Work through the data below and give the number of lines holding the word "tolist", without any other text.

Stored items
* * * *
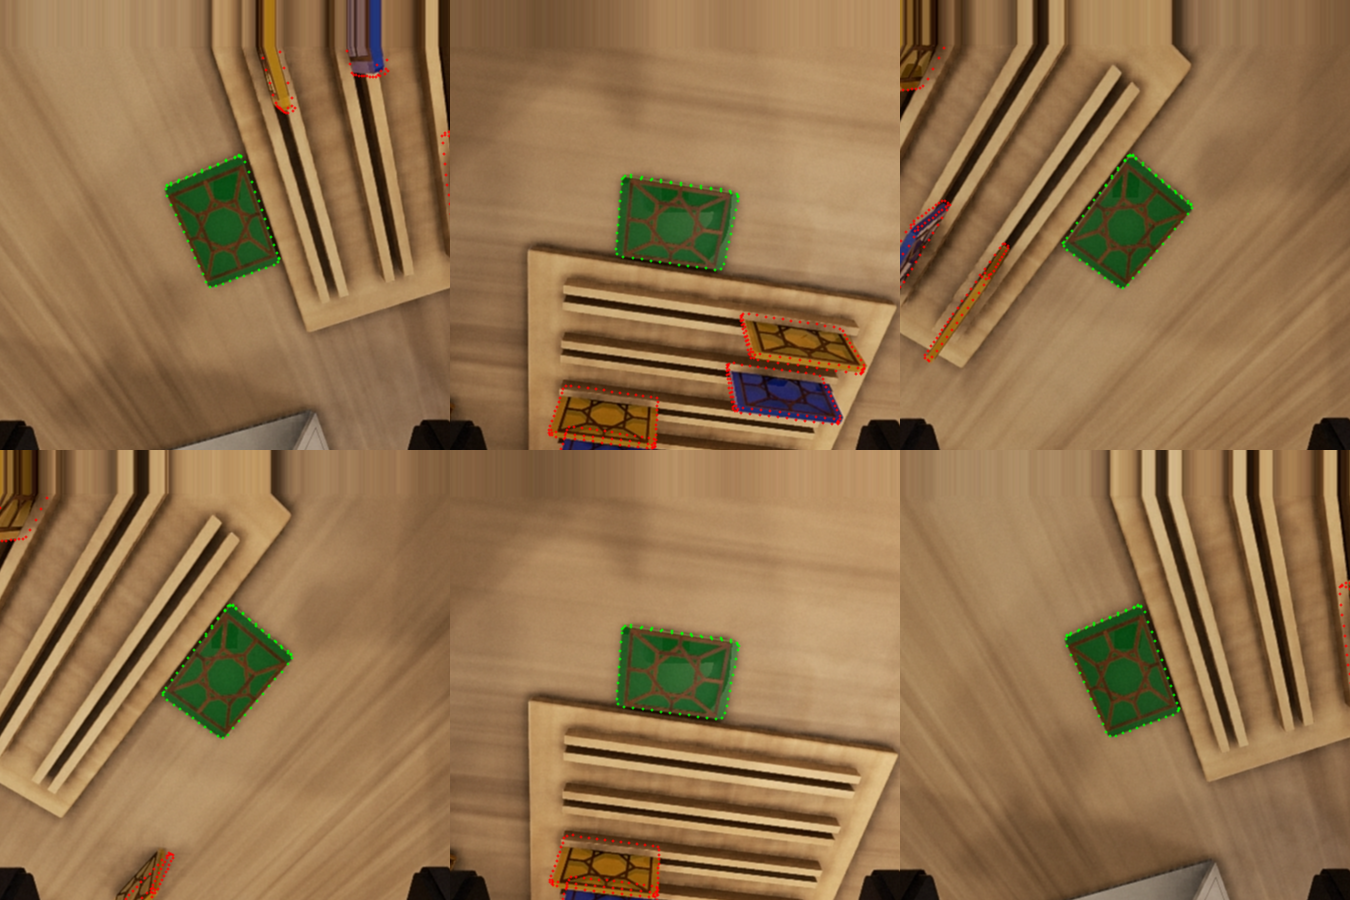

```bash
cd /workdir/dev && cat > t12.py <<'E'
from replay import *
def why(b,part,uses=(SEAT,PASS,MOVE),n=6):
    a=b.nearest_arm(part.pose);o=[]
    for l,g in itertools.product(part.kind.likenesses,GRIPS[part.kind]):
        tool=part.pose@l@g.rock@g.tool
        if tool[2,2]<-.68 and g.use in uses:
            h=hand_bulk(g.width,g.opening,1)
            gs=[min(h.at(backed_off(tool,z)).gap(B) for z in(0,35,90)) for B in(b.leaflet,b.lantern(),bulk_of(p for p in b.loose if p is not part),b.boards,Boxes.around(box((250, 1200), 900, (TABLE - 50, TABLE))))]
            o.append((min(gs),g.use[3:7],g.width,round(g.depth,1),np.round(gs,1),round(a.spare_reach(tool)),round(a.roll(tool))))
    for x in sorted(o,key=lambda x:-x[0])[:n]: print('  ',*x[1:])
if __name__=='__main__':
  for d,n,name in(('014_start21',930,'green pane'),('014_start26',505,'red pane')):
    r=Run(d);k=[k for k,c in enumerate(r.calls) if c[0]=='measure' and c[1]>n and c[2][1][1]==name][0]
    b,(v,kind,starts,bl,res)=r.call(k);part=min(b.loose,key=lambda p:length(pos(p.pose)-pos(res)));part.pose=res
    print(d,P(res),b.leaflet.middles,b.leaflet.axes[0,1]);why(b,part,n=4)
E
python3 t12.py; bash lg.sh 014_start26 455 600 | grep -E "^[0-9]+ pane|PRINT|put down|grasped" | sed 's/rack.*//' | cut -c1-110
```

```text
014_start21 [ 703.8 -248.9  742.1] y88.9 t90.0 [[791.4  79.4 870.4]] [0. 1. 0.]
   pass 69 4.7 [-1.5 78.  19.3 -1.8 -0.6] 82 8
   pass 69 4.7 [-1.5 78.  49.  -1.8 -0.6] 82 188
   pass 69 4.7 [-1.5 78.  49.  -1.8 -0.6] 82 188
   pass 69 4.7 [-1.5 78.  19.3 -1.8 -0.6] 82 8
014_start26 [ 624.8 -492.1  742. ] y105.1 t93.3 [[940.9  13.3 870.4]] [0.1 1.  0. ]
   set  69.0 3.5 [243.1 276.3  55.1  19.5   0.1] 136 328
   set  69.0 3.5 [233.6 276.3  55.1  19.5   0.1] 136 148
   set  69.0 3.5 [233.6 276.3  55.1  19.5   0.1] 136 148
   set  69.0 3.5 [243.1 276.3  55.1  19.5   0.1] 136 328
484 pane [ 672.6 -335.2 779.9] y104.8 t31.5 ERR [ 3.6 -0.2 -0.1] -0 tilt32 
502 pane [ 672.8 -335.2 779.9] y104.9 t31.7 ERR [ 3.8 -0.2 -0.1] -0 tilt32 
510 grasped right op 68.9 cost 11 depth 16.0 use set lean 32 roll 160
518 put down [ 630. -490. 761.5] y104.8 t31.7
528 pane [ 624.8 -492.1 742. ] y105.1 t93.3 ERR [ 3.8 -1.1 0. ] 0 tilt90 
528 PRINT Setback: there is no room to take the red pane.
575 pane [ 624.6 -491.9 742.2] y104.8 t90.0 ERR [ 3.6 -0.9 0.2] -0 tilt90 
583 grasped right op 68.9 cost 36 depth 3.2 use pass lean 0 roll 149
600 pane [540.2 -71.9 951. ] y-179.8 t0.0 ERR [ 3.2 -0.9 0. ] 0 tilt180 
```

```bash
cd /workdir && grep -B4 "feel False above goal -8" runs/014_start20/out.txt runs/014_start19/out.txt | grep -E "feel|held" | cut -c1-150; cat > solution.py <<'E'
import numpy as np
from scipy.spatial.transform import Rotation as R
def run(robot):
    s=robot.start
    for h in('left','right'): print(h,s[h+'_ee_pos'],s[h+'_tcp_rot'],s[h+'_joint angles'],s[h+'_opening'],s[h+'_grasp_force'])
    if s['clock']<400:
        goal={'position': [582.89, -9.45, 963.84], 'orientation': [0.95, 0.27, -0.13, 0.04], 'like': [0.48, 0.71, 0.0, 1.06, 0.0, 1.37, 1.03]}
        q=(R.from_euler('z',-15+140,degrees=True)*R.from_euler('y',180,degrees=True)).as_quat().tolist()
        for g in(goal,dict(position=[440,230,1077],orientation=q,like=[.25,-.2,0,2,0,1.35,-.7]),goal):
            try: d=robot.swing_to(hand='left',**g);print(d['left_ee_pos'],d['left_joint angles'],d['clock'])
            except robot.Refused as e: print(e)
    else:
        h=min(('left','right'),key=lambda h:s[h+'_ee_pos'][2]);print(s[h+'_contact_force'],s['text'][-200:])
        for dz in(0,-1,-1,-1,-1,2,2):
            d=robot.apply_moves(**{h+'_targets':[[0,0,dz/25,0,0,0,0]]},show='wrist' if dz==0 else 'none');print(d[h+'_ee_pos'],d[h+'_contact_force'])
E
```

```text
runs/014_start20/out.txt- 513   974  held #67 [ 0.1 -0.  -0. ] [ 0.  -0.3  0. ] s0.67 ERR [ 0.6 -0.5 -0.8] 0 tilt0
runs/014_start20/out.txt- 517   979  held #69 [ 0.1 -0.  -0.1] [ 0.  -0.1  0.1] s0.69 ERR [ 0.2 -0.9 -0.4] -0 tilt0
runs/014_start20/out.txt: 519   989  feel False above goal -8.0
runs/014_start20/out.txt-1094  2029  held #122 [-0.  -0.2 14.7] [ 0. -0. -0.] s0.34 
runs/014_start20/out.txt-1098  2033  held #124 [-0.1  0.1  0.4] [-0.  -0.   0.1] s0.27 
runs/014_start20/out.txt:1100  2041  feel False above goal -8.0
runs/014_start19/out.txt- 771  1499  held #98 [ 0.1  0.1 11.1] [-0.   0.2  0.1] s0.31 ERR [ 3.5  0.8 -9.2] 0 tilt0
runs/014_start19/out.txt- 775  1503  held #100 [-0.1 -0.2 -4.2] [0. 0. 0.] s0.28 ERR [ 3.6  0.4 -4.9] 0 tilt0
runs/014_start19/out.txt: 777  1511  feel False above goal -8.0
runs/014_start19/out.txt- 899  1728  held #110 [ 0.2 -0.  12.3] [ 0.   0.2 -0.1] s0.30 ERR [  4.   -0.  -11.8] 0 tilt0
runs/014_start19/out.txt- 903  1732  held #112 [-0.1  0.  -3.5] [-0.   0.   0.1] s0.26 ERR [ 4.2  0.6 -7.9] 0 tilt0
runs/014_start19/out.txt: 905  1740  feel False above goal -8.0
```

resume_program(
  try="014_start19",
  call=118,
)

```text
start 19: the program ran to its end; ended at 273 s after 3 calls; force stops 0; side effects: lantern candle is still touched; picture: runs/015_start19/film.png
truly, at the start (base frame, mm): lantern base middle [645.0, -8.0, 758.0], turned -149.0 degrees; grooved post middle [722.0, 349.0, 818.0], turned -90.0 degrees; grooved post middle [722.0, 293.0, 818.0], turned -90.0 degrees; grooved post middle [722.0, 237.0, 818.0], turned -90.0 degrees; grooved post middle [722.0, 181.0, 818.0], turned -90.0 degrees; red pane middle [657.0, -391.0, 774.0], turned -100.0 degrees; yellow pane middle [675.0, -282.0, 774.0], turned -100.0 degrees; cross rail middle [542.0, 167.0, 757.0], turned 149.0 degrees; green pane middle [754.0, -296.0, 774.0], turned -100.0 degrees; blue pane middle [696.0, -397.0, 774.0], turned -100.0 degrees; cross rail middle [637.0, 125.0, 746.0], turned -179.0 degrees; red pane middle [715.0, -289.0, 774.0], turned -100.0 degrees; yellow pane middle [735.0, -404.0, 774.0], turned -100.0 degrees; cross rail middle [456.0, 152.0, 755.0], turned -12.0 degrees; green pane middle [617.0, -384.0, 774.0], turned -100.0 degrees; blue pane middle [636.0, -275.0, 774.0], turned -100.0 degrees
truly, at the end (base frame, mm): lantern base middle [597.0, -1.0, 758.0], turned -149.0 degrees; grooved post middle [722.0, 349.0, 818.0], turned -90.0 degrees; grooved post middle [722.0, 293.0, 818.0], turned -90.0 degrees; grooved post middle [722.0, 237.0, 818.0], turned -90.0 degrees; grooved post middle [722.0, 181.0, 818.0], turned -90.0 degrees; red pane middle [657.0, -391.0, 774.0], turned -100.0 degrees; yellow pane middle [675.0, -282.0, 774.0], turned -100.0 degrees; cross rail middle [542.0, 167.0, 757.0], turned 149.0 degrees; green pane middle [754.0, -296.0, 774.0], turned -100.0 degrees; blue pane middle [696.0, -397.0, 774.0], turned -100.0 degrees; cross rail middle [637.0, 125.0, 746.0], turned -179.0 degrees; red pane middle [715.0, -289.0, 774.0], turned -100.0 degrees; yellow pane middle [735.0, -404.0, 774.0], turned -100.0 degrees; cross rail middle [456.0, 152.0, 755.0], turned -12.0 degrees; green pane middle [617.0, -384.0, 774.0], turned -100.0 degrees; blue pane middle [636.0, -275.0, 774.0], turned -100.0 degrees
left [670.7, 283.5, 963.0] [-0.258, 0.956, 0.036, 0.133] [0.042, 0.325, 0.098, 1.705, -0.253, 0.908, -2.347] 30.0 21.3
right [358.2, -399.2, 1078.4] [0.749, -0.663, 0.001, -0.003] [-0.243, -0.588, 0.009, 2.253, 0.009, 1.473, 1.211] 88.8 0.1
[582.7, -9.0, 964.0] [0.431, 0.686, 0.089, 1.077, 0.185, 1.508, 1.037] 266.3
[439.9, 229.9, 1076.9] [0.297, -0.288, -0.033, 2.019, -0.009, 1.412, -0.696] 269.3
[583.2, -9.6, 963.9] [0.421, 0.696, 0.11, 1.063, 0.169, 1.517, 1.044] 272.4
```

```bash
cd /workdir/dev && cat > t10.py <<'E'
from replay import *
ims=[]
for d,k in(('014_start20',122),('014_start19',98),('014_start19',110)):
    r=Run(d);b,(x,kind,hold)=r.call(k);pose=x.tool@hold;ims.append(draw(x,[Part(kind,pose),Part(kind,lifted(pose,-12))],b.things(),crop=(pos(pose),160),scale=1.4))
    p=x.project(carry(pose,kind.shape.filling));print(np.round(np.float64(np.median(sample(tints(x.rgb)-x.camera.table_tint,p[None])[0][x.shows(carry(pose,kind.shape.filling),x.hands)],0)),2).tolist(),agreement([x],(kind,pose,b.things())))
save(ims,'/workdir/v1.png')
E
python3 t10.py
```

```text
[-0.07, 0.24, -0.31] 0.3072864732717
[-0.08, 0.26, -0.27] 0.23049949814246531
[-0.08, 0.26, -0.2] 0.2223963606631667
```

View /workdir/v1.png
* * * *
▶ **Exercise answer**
2